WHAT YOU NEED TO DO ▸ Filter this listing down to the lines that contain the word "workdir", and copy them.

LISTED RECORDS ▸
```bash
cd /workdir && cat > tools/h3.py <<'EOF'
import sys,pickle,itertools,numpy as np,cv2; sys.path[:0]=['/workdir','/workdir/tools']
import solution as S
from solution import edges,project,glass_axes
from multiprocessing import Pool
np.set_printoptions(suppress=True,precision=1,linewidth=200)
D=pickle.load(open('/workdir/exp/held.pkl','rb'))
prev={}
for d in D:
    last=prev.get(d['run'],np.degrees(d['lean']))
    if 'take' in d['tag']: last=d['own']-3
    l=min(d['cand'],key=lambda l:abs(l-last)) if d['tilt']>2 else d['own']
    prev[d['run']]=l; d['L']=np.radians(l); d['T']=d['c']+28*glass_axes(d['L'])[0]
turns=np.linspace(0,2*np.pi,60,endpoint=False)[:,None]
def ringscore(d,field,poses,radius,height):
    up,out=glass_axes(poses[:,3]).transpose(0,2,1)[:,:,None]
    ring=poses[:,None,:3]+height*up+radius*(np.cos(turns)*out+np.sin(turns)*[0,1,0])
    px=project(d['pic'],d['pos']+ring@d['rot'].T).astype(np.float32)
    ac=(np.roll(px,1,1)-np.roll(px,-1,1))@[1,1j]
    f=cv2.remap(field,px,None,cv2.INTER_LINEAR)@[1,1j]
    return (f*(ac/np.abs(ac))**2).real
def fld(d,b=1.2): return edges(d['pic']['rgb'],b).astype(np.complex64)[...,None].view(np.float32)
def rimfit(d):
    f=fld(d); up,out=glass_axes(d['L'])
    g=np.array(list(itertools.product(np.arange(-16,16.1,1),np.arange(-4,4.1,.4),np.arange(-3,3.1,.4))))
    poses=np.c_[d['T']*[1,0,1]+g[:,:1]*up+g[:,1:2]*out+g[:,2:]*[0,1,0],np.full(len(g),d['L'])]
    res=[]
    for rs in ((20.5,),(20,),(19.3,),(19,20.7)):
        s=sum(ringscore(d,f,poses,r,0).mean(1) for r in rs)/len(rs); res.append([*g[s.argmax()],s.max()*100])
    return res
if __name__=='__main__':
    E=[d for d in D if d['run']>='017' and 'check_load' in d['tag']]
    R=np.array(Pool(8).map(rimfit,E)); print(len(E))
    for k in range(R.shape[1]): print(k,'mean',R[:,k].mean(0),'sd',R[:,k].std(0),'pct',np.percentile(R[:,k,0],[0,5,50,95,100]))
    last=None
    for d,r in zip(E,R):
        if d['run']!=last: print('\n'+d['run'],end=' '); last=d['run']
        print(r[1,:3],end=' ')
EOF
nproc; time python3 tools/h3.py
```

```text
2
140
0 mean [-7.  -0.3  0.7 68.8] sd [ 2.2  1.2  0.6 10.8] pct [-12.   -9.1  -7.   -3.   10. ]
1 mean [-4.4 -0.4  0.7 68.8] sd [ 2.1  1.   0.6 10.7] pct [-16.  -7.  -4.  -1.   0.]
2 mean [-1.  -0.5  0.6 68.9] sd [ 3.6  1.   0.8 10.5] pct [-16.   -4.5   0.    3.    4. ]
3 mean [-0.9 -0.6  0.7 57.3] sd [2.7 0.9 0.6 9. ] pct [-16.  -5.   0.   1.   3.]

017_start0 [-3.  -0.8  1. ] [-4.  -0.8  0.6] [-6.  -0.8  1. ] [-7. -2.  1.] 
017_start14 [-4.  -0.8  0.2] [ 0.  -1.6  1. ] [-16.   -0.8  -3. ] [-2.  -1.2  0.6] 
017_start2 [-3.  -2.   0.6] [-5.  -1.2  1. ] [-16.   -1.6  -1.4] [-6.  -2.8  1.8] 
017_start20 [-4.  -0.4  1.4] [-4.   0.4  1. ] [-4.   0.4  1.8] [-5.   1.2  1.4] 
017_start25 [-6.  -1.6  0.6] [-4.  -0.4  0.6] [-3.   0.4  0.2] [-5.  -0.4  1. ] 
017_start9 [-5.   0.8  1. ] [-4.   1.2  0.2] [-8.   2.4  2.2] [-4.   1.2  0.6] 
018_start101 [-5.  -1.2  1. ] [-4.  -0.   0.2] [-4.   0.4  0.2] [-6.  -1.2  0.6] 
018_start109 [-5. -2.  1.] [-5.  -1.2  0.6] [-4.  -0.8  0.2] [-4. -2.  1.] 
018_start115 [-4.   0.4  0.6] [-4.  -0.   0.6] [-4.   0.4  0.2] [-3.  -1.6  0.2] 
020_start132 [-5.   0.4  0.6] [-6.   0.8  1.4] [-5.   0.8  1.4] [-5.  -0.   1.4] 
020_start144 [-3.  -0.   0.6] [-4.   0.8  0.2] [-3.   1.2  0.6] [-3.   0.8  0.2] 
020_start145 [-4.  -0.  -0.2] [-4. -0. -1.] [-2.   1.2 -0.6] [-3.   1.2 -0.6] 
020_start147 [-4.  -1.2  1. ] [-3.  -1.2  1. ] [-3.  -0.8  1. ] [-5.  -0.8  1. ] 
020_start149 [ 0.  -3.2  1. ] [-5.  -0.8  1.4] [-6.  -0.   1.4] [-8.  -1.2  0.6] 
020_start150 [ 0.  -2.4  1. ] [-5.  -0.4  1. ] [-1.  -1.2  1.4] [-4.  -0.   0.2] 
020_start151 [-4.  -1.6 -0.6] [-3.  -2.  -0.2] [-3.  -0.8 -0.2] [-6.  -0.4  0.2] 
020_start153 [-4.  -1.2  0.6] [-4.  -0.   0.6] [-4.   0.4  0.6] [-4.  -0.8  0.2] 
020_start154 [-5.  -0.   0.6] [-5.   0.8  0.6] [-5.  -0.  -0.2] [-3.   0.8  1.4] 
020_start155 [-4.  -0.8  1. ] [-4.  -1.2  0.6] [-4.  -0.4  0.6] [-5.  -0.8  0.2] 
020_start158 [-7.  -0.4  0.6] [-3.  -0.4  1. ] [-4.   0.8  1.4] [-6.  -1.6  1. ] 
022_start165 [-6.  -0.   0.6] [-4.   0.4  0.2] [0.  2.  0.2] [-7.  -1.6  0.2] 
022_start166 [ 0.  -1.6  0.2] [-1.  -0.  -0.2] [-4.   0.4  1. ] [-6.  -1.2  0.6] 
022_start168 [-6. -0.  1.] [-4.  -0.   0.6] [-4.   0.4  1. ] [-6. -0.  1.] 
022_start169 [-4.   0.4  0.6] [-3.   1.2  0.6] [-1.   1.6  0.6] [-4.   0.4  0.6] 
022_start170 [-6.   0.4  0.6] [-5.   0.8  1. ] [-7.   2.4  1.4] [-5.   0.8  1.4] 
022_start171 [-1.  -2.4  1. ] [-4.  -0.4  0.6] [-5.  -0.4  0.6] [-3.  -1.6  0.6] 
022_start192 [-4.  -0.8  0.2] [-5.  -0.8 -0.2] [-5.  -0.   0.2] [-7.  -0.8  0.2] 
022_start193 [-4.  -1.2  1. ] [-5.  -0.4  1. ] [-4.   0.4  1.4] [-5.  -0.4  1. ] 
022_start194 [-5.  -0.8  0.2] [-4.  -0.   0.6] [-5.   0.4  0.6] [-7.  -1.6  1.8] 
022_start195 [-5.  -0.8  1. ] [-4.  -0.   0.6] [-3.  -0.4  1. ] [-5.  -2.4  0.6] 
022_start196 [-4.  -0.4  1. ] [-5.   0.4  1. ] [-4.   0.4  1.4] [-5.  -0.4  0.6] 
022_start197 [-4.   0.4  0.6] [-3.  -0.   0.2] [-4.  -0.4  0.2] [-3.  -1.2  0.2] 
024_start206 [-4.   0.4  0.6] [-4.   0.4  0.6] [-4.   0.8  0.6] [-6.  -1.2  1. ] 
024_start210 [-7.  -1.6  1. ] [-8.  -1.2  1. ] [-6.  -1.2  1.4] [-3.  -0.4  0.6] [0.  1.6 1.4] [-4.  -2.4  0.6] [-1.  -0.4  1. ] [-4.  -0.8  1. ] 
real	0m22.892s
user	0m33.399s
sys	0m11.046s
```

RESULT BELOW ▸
cd /workdir && cat > tools/h3.py <<'EOF'
import sys,pickle,itertools,numpy as np,cv2; sys.path[:0]=['/workdir','/workdir/tools']
D=pickle.load(open('/workdir/exp/held.pkl','rb'))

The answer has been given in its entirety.